Carol -- Every November I forget about this until half-way through the month. You just gave me a reminder. Hmmmm....
Hey, if I ever win a couple of million in the lottery, you've got that scholarship. You can pay me back with the proceeds from the movie taken from your extremely successful novel. All right now. Off to buy a couple of tickets. :)
Deb -- Ooohhh, I hope you win the jackpot!
Tom,
It's funny you write about this today. Last night, with Dee Dee at work, I was in the bedroom getting some cleaning done when I heard my 2 poodles go nuts at the front door, which was open. The screen door was latched and it sounded like someone came in the door. I've never heard the dogs bark like they did. My first thought was that the kids had come over, but then realized that the dogs would have ceased their barking. I immediately grabbed the Remington 870 shotgun, loaded a round, and started for the door. No one there! I KNOW I heard someone trying to come in the door. I guess old age has it's benefits to keep the blood pressure up. Anyway, GREAT STORY!!
Wes -- You're tellin' me the shotgun was unloaded? That right? ;-)
Do your fiction if you like, but never stop doing this.
To say "You should turn this into a story" has at least a vague implication that "this" could be more, that it is somehow lacking, incomplete.

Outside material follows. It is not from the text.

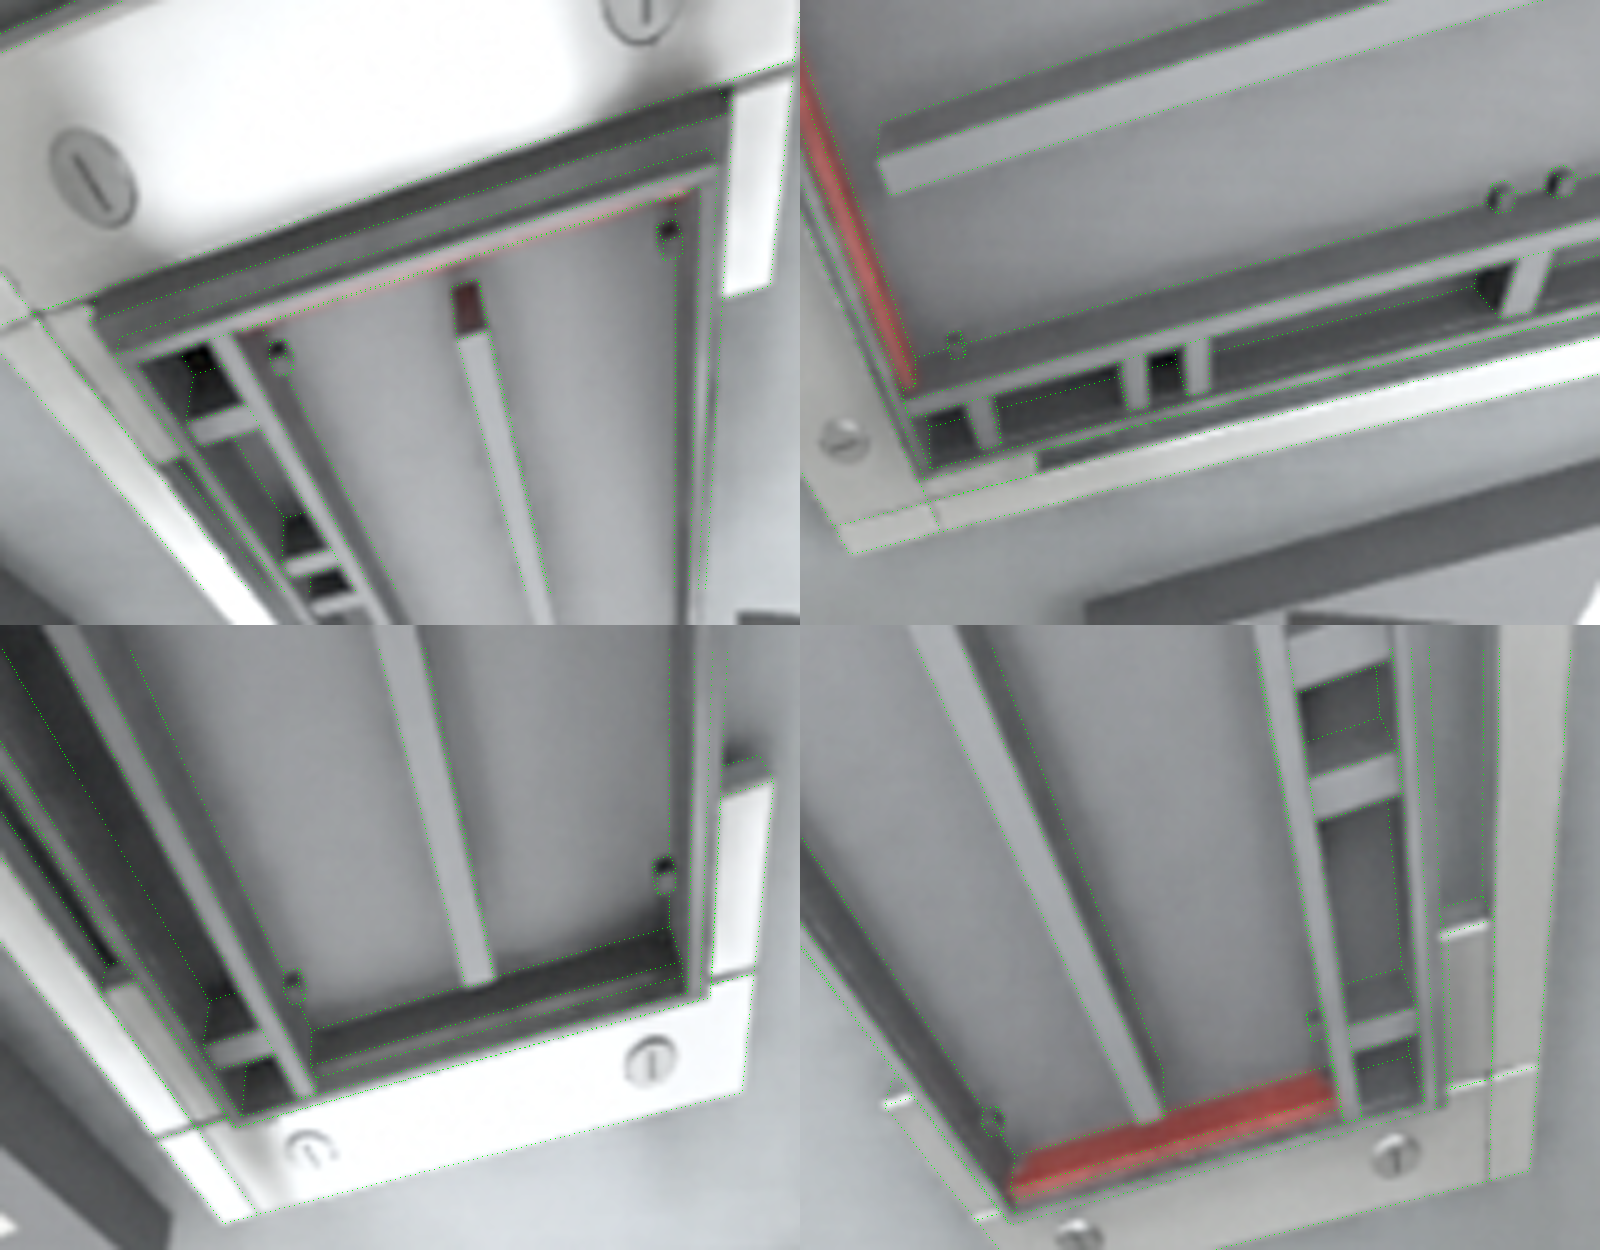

These essays are what they are: perfect, true to their nature, complete, resonant. The rhythms of your writing are as familiar as the fields. They might be foundational for something else, but they don't need to be.
As someone said to me months ago, it's ok to plant snapdragons next to petunias, but don't tell that petunia to be a snapdragon.
Let the petunia be what it is.
Linda -- I'm not sure about my stuff being perfect and complete but I certainly appreciate the compliment. Words of wisdom to carry me forward into my next column: I am the petunia.
Perfect isn't flawless.
I don't quite know what that means, but I know it's true.
A few flaws in the service of perfection isn't such a bad thing.